– А может быть, мой дорогой дон Мигель, вовсе не я, а вы – вымышленный персонаж, которого нет в действительности, этот ни живой, ни мертвый… Может быть, вы всего лишь предлог для того, чтобы моя история стала известна миру…
– Этого только не хватало! – запротестовал я не слишком уверенно.
– Не горячитесь так, сеньор Унамуно, – заметил он. – Будьте спокойнее. Вы ведь выразили сомнение в моем существовании…
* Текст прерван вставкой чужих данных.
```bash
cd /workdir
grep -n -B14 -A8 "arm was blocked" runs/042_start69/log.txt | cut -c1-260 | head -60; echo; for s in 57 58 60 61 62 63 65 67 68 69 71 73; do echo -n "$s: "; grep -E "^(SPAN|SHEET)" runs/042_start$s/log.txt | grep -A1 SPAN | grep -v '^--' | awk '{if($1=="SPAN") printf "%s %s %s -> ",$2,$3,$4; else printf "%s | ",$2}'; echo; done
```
– Сомнение? – перебил я его. – Да я совершенно уверен, что ты но существуешь вне моего румана.
– Тогда не обижайтесь, если я, в свою очередь, усомнюсь в вашем существовании, а не в своем. Давайте рассудим, разве не вы повторяли много раз, что Дон Кихот и Санчо гораздо реальнее Сервантеса?
– Не отрицаю, но это было сказано в ином смысле…
– Не будем спорить о смысле, поговорим о другом. Когда спящий человек лежит без движения в постели и видит сон, что реальнее: он как грезящее сознание или его сон?
– А если он видит во сне свое существование, самого себя?
– В таком случае я вас спрашиваю, дон Мигель, как существует человек: как спящий, который грезит, или как нечто, увиденное им самим во сне? Заметьте, кстати, что, затеяв со мной спор, вы признаете тем самым мое независимое существование.
– Ну нет уж! – ответил я с горячностью. – Мне просто необходимо спорить, без споров и противоречий я жить не могу. И когда мне не с кем поспорить, я придумываю себе оппонента. Мои монологи – всегда диалоги.
– И, наверное, диалоги, написанные вами, – это монологи?
– Может быть. Но я говорю и повторяю, ты не существуешь вне меня.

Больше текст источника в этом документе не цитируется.